Farxiga was assessed in a trial, dubbed DECLARE-TIMI 58, in more than 17,000 T2D adult patients having multiple CV risk factors or established CV condition.
In the five-year trial held across 33 countries, Farxiga achieved its primary safety endpoint of non-inferiority for major adverse cardiovascular events (MACE).
Apart from that, fewer MACE events were recorded with the AstraZeneca drug for the other primary efficacy endpoint. However, it could not achieve statistical significance in comparison to placebo.
DECLARE-TIMI 58 trial co-principal investigator Stephen Wiviott said: “The DECLARE-TIMI 58 results offer compelling evidence that dapagliflozin helps to address an important medical need among a diverse group of patients with type-2 diabetes by reducing the composite of hospitalisation for heart failure or CV death, with a safety profile supportive of broad use.”
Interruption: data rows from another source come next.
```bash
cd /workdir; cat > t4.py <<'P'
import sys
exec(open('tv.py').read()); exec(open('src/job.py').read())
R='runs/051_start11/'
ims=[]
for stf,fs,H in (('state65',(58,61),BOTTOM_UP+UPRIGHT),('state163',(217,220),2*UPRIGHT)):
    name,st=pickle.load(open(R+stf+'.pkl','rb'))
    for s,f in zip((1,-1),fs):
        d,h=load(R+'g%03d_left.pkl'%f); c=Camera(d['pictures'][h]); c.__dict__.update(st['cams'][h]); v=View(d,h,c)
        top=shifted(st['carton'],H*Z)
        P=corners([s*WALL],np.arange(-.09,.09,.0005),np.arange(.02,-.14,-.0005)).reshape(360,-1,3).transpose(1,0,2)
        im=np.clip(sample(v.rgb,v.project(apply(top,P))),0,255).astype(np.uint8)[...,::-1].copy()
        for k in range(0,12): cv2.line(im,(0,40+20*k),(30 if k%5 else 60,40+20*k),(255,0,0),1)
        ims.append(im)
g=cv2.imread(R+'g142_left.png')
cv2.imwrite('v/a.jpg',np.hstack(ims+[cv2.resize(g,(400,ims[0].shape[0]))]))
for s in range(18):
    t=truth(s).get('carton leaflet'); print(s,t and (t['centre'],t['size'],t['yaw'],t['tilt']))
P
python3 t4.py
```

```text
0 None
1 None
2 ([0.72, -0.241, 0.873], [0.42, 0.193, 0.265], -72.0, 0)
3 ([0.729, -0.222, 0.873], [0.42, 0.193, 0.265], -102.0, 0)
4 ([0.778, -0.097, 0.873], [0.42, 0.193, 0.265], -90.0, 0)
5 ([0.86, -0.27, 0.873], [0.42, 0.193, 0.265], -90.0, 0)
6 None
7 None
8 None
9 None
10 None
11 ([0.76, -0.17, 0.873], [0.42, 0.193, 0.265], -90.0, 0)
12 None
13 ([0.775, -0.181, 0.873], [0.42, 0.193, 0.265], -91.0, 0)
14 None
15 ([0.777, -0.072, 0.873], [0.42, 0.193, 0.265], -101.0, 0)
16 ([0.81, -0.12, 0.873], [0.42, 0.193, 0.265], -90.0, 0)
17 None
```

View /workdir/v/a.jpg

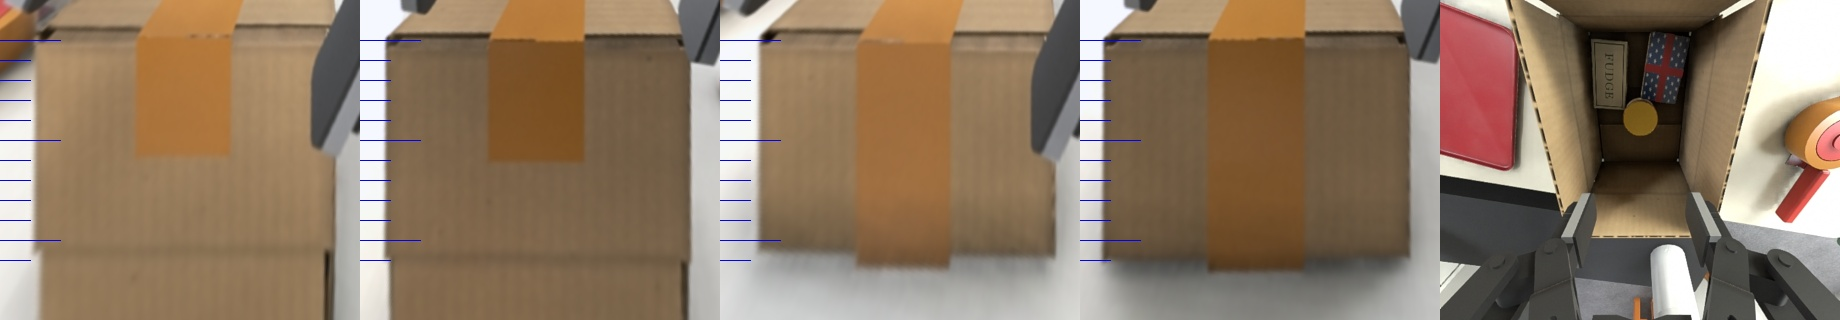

AstraZeneca revealed that the findings from the DECLARE-TIMI 58 trial confirmed the well-established safety profile of Farxiga.
AstraZeneca global medicines development vice president, cardiovascular, renal and metabolism head Elisabeth Björk said: “Farxiga has achieved a statistically-significant and clinically-important reduction in hospitalisation for heart failure or CV death in a broad range of patients with type-2 diabetes and cardiovascular risk.
“The results from this landmark trial are especially important since heart failure is an early and frequent complication of diabetes and associated with hospitalisations that result in a considerable societal and economic burden.”
Farxiga is an oral, daily once selective inhibitor of human sodium-glucose co-transporter 2 (SGLT2). It has been indicated as monotherapy and also in combination therapy as an adjunct to diet and exercise in adults with T2D to boost glycaemic control.
Farxiga is not indicated to reduce the risk of CV events, CV death or hHF. It has a clinical trial program of over 35 completed and ongoing phase IIb/III trials in over 35,000 patients, as well as more than 1.8 million patient-years’ experience.
Earlier this month, AstraZeneca secured an approval from the US Food and Drug Administration (FDA) for its CD22-directed cytotoxin Lumoxiti (moxetumomab pasudotox-tdfk) for the treatment of adult patients with relapsed or refractory hairy cell leukaemia.